5. De vaststelling van regels bij ministeriële regeling ter uitvoering van het bij of krachtens deze wet bepaalde geschiedt in overeenstemming met Onze bij algemene maatregel van bestuur aangewezen ministers, indien deze regels strekken tot behartiging van de belangen, bedoeld in het tweede dan wel het derde lid.
Artikel 14
Bij algemene maatregel van bestuur worden regels vastgesteld omtrent het toepassen van verkeerstekens en onderborden alsmede omtrent het treffen van maatregelen op of aan de weg tot wijziging van de inrichting van de weg of tot het aanbrengen of verwijderen van voorzieningen ter regeling van het verkeer. Bij ministeriële regeling worden nadere regels vastgesteld betreffende het toepassen van verkeerstekens en onderborden. Bij ministeriële regeling worden voorschriften vastgesteld betreffende inrichting, plaatsing, kleur, afmeting en materiaal van verkeerstekens en onderborden.
Artikel 15
1. De plaatsing of verwijdering van de bij algemene maatregel van bestuur aangewezen verkeerstekens, en onderborden voor zover daardoor een gebod of verbod ontstaat of wordt gewijzigd, geschiedt krachtens een verkeersbesluit.
2. (…)
Besluit administratieve bepalingen inzake het wegverkeer
Artikel 12
De plaatsing of verwijdering van de hierna genoemde verkeerstekens moet geschieden krachtens een verkeersbesluit:
a. de volgende borden:
I de borden die zijn opgenomen in de hoofdstukken A tot en met G van bijlage 1, behorende bij het RVV 1990, uitgezonderd de borden C22 en E9, alsmede de borden E4, E12 en E13 tenzij onder deze verkeersborden een onderbord als bedoeld in artikel 8, tweede lid, onderdeel d, wordt aangebracht, dan wel toepassing wordt gegeven aan artikel 8, derde lid;
II (…);
b. (…).
Artikel 21
De motivering van het verkeersbesluit vermeldt in ieder geval welke doelstelling of doelstellingen met het verkeersbesluit worden beoogd. Daarbij wordt aangegeven welke van de in artikel 2, eerste en tweede lid, van de wet genoemde belangen ten grondslag liggen aan het verkeersbesluit. Indien tevens andere van de in artikel 2, eerste en tweede lid, van de wet genoemde belangen in het geding zijn, wordt voorts aangegeven op welke wijze de belangen tegen elkaar zijn afgewogen.
Artikel 24
Verkeersbesluiten worden genomen na overleg met:
a. de korpschef,
(…)

Voetnoten

1.Artikel 3:49 van de Algemene wet bestuursrecht (Awb).

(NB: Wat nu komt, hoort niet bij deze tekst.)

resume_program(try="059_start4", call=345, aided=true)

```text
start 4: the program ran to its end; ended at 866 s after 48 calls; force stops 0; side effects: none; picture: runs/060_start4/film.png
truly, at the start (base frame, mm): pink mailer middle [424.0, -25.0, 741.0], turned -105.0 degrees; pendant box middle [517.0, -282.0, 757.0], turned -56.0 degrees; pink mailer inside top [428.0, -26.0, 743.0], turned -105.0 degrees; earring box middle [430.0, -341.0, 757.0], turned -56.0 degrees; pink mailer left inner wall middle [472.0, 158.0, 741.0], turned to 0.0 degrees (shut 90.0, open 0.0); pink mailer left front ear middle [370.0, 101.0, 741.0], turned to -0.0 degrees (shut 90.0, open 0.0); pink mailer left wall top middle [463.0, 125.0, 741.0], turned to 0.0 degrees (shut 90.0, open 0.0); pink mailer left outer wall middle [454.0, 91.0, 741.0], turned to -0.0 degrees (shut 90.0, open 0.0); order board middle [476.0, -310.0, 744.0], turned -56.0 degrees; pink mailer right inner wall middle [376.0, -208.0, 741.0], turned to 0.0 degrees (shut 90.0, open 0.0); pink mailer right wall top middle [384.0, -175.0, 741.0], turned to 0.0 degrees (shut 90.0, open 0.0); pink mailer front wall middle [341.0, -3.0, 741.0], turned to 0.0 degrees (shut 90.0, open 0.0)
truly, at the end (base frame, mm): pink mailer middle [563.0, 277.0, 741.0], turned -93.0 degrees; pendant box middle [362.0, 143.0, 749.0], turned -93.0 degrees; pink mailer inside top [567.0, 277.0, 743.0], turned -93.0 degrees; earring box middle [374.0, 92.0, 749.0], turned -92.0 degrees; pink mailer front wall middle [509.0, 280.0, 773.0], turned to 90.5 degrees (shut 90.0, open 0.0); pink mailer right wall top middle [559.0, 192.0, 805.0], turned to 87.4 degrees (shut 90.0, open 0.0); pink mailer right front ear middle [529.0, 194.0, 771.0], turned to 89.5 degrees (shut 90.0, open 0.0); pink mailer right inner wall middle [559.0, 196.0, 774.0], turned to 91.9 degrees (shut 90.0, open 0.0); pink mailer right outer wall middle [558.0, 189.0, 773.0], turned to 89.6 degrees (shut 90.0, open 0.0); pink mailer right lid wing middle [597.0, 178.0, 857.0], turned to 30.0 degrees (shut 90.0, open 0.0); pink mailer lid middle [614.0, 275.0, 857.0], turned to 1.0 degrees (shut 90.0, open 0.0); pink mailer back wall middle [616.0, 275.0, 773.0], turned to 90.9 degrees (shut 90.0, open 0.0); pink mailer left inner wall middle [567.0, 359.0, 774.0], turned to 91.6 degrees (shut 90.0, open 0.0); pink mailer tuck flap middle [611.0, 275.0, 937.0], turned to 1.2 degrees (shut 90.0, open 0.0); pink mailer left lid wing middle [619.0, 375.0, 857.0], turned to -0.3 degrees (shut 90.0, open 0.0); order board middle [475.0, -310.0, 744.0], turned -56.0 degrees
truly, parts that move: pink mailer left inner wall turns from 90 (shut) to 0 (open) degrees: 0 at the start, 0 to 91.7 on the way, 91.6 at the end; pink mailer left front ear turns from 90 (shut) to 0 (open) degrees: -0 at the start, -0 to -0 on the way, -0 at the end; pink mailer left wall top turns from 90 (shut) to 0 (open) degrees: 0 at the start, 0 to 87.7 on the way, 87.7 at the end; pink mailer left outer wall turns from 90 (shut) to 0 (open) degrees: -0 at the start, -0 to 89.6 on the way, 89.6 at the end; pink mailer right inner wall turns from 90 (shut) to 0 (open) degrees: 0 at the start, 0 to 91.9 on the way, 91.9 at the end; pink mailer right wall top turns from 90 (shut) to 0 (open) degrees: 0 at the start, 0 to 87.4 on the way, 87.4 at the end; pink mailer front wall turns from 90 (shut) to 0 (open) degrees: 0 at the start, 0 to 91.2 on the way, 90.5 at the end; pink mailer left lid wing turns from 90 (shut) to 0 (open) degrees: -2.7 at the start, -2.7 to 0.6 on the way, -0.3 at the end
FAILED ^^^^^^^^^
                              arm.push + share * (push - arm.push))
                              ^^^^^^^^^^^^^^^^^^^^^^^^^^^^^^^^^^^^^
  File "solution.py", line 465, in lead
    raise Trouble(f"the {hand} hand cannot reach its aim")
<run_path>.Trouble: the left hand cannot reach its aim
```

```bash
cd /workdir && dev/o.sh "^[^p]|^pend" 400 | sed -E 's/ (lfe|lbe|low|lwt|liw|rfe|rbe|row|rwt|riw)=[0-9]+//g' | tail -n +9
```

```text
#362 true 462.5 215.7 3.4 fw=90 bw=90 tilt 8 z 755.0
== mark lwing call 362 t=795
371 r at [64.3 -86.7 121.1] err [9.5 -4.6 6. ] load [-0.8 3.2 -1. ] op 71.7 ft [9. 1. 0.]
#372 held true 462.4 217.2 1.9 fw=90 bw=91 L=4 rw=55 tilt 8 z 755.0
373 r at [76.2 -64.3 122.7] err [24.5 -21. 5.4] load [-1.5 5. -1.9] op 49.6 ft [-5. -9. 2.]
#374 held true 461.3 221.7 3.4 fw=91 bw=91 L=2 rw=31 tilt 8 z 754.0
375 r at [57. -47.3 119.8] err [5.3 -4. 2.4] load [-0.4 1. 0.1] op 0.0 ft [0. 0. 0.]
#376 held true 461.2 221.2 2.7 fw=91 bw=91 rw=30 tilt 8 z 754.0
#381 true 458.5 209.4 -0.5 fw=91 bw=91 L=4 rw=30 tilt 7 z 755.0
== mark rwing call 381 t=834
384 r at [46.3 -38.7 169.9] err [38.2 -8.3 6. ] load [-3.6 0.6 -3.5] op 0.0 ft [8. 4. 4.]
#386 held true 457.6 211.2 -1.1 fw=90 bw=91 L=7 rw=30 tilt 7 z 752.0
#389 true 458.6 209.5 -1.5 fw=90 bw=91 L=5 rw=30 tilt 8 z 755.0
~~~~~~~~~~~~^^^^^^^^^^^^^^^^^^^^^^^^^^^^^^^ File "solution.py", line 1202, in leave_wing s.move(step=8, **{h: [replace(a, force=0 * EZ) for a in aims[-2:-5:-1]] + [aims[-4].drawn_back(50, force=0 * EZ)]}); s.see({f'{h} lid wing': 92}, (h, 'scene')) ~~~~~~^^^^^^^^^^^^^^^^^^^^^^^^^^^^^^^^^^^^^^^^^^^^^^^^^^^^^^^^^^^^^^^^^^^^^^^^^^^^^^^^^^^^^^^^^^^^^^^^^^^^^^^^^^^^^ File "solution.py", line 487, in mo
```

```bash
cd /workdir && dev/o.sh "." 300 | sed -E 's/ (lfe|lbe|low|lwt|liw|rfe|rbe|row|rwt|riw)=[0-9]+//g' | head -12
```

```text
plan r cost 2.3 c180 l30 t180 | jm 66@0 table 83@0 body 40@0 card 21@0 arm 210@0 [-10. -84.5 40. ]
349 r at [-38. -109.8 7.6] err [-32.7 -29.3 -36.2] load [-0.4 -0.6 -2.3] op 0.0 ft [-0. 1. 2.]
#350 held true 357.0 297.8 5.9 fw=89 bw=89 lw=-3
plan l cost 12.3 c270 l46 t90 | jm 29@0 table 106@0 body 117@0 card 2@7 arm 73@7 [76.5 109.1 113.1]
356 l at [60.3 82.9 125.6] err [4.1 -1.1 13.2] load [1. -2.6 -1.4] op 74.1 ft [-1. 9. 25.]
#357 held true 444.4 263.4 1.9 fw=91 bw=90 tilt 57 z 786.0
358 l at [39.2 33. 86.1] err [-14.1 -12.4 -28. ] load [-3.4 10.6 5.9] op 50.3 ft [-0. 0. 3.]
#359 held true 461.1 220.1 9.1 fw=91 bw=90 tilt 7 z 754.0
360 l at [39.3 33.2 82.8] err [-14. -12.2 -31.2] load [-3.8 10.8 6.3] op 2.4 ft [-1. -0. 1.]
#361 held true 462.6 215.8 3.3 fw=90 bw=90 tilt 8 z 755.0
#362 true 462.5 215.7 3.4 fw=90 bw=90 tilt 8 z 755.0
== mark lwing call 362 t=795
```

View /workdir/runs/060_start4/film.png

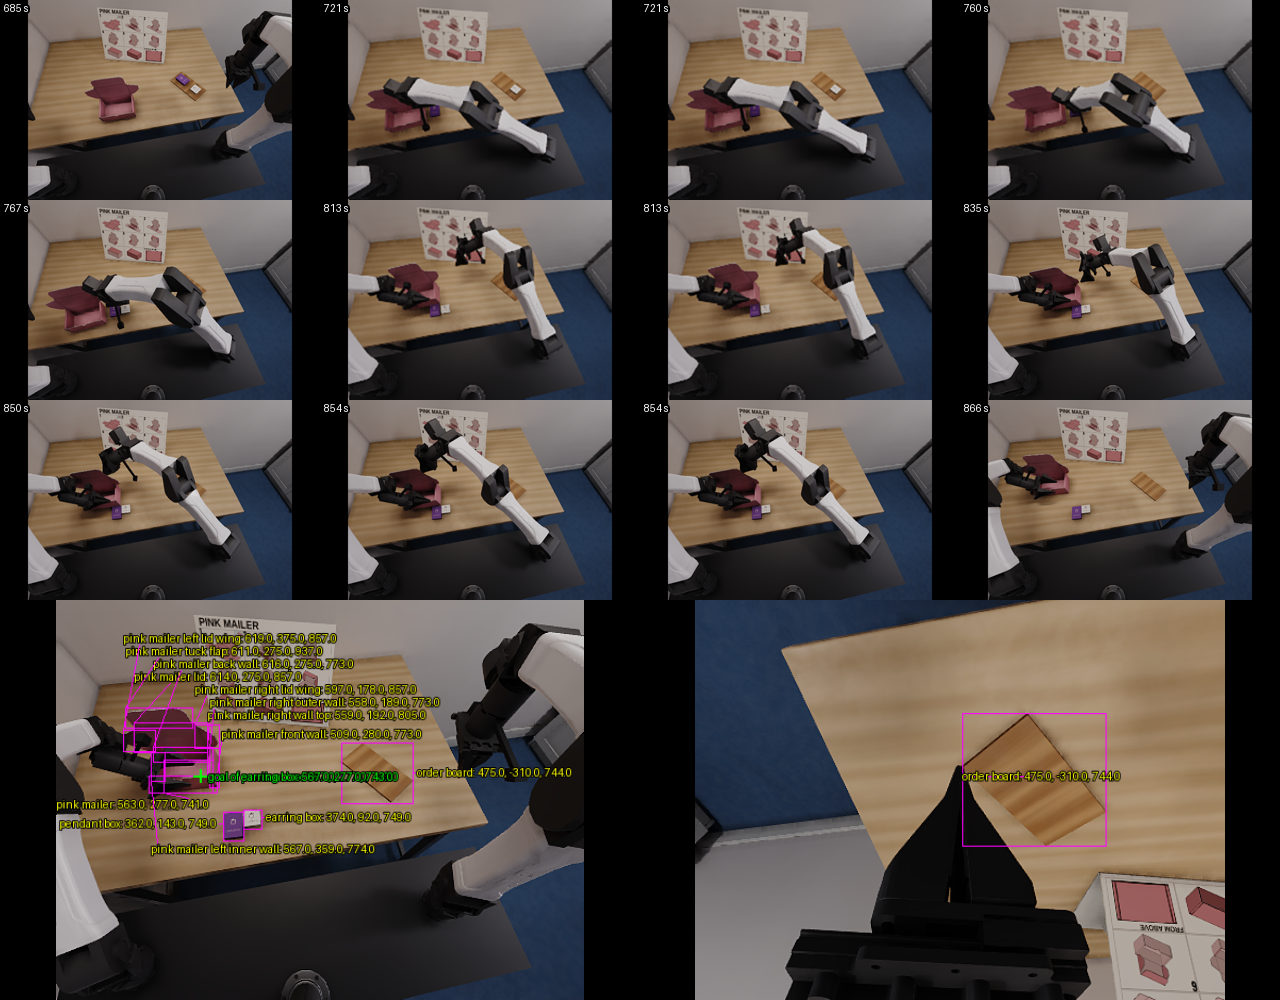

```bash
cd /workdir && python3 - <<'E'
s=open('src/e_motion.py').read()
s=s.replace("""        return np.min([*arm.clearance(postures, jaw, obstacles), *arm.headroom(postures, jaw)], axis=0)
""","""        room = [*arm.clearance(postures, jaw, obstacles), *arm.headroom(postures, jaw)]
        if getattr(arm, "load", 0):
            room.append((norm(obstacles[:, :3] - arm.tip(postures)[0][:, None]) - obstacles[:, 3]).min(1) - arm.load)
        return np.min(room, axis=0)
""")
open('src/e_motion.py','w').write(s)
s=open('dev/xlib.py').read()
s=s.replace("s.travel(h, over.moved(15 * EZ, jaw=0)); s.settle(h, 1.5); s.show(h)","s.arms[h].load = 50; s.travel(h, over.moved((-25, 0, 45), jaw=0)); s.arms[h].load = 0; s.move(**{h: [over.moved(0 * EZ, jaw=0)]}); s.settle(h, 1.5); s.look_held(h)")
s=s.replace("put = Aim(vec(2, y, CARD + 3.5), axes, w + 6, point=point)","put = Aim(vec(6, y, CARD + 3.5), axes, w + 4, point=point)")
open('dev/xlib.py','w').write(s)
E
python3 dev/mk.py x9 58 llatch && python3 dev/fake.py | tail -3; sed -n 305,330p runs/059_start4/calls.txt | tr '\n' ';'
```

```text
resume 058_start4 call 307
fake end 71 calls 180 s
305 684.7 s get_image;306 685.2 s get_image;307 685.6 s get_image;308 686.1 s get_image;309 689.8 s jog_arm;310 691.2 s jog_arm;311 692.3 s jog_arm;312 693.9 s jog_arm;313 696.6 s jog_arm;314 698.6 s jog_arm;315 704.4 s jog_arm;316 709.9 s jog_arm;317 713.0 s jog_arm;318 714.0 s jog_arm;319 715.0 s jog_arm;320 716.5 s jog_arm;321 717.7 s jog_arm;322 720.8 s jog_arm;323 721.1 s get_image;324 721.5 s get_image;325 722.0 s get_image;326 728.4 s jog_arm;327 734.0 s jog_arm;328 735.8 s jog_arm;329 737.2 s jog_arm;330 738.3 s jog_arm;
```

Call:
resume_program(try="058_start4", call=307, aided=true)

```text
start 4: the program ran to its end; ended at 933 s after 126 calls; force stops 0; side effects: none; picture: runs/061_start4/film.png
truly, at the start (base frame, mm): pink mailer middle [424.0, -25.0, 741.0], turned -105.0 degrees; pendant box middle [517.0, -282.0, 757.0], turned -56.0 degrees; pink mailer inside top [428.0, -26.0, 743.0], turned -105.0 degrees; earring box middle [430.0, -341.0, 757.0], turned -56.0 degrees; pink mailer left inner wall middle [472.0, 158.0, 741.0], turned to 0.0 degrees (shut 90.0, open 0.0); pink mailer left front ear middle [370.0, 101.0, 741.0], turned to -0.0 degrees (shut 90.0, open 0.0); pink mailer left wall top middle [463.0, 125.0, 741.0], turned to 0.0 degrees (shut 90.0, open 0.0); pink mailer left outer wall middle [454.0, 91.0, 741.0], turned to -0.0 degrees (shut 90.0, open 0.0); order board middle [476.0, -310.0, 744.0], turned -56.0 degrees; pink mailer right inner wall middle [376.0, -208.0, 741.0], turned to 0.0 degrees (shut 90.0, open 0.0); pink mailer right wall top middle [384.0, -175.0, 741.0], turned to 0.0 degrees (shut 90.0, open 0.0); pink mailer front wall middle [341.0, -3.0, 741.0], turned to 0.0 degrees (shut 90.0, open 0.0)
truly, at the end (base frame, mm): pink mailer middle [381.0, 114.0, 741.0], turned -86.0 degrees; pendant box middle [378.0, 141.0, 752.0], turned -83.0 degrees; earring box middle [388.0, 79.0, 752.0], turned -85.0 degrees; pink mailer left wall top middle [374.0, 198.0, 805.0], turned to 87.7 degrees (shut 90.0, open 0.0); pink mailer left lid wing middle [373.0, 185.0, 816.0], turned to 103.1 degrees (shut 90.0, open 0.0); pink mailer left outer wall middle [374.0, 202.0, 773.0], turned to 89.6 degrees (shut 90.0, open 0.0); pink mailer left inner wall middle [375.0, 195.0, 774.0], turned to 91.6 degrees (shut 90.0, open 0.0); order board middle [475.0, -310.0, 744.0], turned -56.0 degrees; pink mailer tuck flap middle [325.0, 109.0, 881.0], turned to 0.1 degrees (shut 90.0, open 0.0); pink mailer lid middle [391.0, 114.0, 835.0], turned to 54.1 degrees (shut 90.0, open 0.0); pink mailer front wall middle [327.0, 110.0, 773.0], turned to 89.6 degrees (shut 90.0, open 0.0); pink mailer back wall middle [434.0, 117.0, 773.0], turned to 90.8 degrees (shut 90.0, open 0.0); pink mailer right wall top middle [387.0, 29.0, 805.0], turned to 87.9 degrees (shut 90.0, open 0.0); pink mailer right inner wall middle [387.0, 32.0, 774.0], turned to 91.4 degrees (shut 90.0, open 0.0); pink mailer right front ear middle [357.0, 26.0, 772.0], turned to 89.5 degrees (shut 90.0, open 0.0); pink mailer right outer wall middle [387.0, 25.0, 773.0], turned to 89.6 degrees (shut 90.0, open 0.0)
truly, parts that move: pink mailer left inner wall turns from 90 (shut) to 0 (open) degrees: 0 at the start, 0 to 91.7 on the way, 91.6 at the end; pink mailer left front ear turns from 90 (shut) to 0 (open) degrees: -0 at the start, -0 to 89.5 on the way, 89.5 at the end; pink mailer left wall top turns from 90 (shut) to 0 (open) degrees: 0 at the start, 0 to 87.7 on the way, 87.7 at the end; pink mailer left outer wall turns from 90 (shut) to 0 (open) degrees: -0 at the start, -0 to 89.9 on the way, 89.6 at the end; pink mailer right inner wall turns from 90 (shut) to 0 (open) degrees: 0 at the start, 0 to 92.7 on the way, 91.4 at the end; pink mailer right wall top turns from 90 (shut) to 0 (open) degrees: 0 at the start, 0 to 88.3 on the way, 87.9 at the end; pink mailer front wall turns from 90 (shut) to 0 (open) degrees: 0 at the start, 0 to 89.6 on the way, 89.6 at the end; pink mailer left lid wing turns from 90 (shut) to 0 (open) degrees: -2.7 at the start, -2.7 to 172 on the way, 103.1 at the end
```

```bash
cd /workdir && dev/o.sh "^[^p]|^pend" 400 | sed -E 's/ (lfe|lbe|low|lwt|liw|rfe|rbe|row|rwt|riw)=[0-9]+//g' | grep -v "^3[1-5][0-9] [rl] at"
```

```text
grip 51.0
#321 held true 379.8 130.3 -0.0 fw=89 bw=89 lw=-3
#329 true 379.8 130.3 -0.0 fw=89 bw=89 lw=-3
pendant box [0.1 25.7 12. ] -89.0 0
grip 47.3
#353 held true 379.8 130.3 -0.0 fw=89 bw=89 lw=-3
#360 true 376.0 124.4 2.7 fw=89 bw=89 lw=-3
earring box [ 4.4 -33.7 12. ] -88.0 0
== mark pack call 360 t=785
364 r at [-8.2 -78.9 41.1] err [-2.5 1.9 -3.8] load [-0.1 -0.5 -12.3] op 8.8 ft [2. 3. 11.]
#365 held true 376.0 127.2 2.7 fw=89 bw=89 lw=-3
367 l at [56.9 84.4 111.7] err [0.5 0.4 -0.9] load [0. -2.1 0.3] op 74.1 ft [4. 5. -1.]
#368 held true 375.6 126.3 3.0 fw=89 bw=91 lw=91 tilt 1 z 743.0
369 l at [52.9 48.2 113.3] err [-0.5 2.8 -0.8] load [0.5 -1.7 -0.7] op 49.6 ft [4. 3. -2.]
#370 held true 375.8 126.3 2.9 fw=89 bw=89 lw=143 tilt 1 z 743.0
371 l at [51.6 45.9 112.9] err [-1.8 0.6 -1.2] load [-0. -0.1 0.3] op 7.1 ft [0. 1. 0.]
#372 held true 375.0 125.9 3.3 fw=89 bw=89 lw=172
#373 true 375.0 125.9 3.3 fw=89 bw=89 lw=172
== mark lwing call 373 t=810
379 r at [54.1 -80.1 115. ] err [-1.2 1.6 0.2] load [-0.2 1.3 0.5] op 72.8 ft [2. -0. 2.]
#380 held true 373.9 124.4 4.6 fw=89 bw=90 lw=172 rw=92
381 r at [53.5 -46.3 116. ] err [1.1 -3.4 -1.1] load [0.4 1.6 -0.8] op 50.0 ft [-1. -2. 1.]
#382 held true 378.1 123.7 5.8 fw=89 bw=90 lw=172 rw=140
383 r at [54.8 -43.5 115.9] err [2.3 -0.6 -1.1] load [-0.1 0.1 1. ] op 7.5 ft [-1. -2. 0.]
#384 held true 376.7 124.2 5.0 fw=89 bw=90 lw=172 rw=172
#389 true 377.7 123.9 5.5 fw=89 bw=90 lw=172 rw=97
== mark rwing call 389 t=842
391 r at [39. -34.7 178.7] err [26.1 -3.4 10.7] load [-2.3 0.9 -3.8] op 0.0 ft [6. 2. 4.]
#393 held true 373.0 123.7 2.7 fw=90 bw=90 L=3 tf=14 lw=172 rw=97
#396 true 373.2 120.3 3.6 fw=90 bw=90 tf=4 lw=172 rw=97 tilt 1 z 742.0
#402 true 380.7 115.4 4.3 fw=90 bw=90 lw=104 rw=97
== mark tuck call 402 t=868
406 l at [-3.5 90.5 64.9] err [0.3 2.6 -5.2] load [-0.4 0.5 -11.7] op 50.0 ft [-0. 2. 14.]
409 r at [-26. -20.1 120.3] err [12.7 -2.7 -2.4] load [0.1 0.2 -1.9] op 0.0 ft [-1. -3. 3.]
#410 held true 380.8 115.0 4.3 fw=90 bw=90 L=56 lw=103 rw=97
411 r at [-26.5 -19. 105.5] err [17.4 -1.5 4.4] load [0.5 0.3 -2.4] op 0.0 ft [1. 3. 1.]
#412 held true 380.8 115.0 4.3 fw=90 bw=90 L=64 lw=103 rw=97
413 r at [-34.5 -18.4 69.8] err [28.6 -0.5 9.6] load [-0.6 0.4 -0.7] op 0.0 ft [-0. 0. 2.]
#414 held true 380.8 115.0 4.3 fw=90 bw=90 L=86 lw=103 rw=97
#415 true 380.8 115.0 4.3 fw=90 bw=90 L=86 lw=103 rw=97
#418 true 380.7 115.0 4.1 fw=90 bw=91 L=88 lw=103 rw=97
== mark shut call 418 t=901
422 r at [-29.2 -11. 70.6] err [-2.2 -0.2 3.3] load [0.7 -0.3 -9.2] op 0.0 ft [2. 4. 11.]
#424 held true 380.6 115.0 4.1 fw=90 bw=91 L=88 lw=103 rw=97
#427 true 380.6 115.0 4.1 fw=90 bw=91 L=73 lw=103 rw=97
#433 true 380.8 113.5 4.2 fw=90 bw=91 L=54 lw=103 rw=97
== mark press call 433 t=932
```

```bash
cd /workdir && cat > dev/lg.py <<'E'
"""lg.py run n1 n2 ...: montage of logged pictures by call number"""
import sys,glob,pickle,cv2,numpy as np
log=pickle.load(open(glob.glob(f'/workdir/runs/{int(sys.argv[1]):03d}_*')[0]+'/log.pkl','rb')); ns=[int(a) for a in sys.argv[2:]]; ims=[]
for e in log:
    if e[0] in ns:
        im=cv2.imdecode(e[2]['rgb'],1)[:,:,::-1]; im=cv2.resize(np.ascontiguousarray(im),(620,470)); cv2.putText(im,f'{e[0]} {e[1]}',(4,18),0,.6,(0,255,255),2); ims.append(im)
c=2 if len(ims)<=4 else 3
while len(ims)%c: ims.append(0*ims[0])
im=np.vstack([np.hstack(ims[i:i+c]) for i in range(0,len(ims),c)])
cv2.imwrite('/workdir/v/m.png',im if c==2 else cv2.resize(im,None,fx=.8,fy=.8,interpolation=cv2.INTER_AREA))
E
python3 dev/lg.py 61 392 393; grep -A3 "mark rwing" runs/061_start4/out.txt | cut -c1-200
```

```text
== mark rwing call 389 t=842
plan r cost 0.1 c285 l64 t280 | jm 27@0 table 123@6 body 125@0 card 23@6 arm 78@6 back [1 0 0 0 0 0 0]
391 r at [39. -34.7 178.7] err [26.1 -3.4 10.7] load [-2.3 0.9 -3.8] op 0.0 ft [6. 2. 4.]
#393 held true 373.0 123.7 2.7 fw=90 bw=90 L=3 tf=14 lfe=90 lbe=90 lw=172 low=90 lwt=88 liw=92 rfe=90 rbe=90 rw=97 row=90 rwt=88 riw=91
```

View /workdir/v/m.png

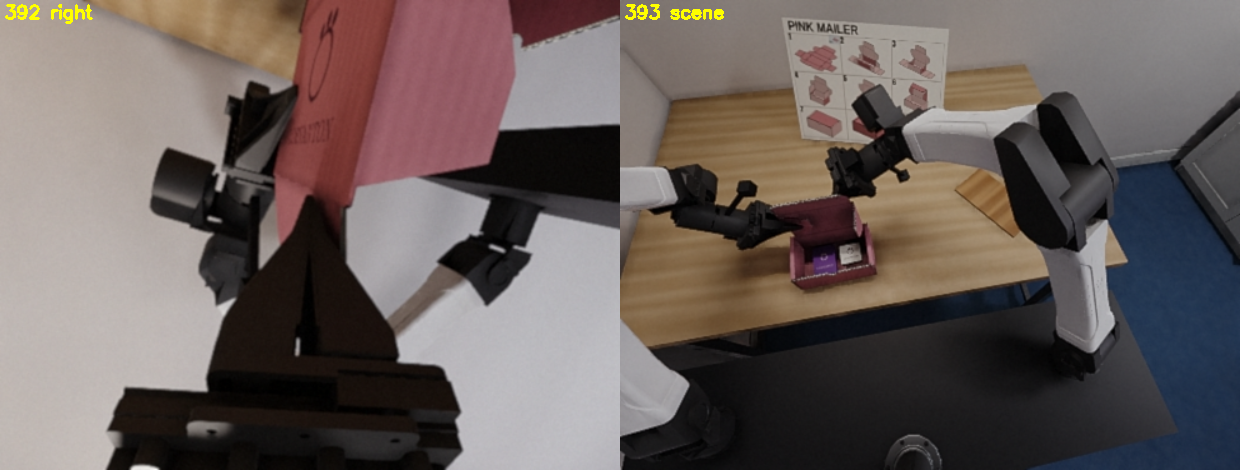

2.Eiseres verwijst naar de uitspraak van de Afdeling bestuursrechtspraak van de Raad van State (Afdeling) van 22 februari 2023, ECLI:NL:RVS:2023:720.
3.Uitspraken van de Afdeling van 19 juli 2023, ECLI:NL:RVS:2023:2770 en van 28 mei 2021, ECLI:NL:RVS:2021:1145.
4.Uitspraken van de Afdeling van 4 mei 2022, ECLI:NL:RVS:2022:1321 en 9 oktober 2019, ECLI:NL:RVS:2019:3415.
5.Artikel 3:4, tweede lid, van de Algemene wet bestuursrecht (Awb).
6.Bedoeld in artikel 2, eerste en tweede lid, van de Wvw 1994.
7.Uitspraken van de Afdeling van 16 mei 2018, ECLI:NL:RVS:2018:1619, van 10 augustus 2022, ECLI:NL:RVS:2022:2320, van 21 december 2022, ECLI:NL:RVS:2022:3908 en van 8 februari 2023, ECLI:NL:RVS:2023:499.
8.Artikel 2, eerste lid, aanhef en onder a en b, en artikel 2, tweede lid, aanhef en onder a en b, van de Wvw 1994.
9.Artikel 2, tweede lid, aanhef en onder a en b, van de Wvw 1994.
10.Artikel 2, eerste lid, aanhef en onder a, van de Wvw 1994.
11.Artikel 2, eerste lid, aanhef en onder b, van de Wvw 1994.
12.Artikel 2, tweede lid, aanhef en onder a, van de Wvw 1994.
13.Artikel 2, tweede lid, aanhef en onder b, van de Wvw 1994.
14.Zie hiervoor bijvoorbeeld de uitspraak van de Afdeling van 22 februari 2023, ECLI:NL:RVS:2023:720.